Updated: November 16, 2021 7:46:20 am
India’s startup sector has seen a flurry of IPOs in 2021, including that of One97 Communications (Paytm) which recently closed its offering with an issue size of Rs 18,300 crore making it the largest ever IPO of an Indian company. Other major IPOs announced in 2021 include those of Food aggregator Zomato, online insurance broker Policy Bazaar, online pharmacy PharmEasy and fashion retail company Nykaa.
What is the emerging the trend on IPOs in India, and how has the regulatory framework been changed to enable easier listing for tech startups?
Why are so many tech startups going for IPOs?

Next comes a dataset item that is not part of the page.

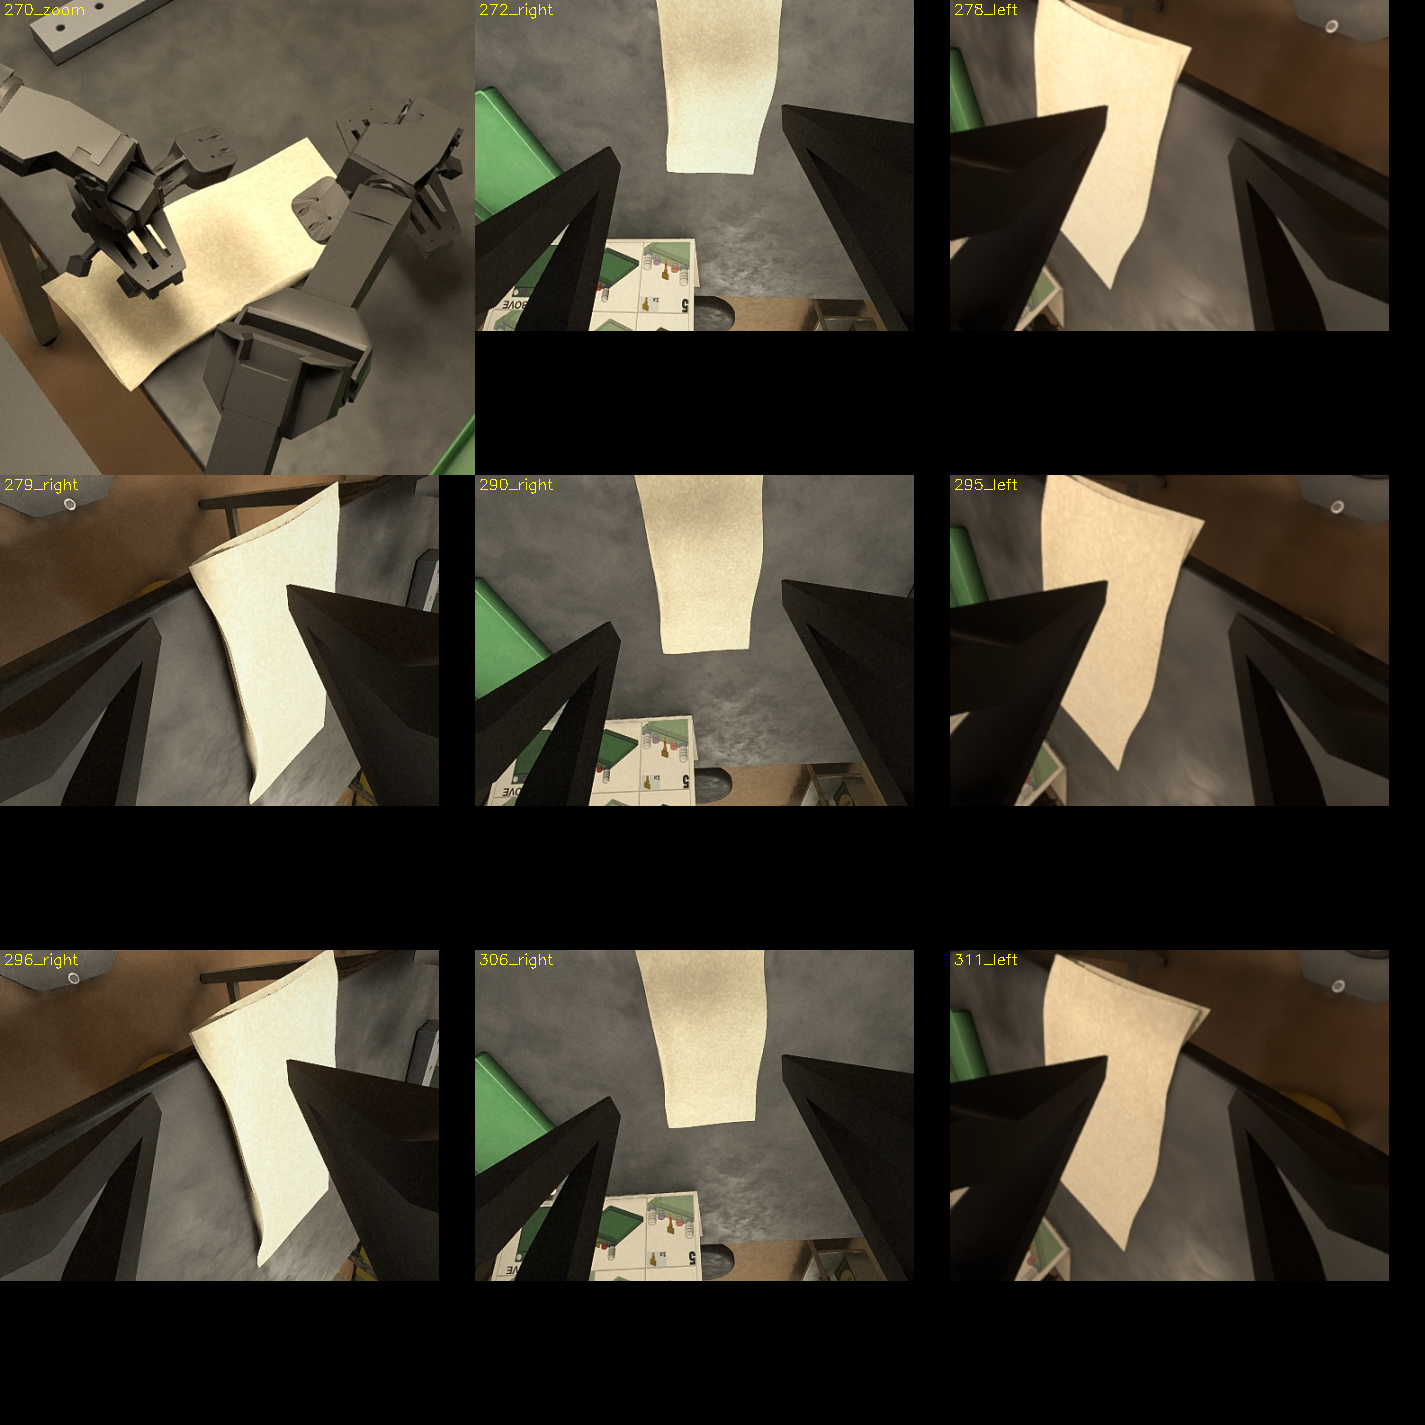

A key reason for Indian firms going for IPOs is the perception of a large appetite for investment in India’s tech firms among global institutional investors. Paytm CEO Vijay Shekhar Sharma said in a recent press conference that international investors are looking to invest in Indian startups through both public offerings and private investments. Companies are also looking to leverage stock markets that are bullish about a strong recovery from the pandemic to secure enough capital for expansion plans for a longer timeframe preferring IPOs to further investments from existing shareholders. The Sensex, which closed at 60,687 on Friday, crossed the 61,000 mark for the first time in October and is trading at 40 per cent over year-ago levels.
How has the response been to public offerings of tech companies this year?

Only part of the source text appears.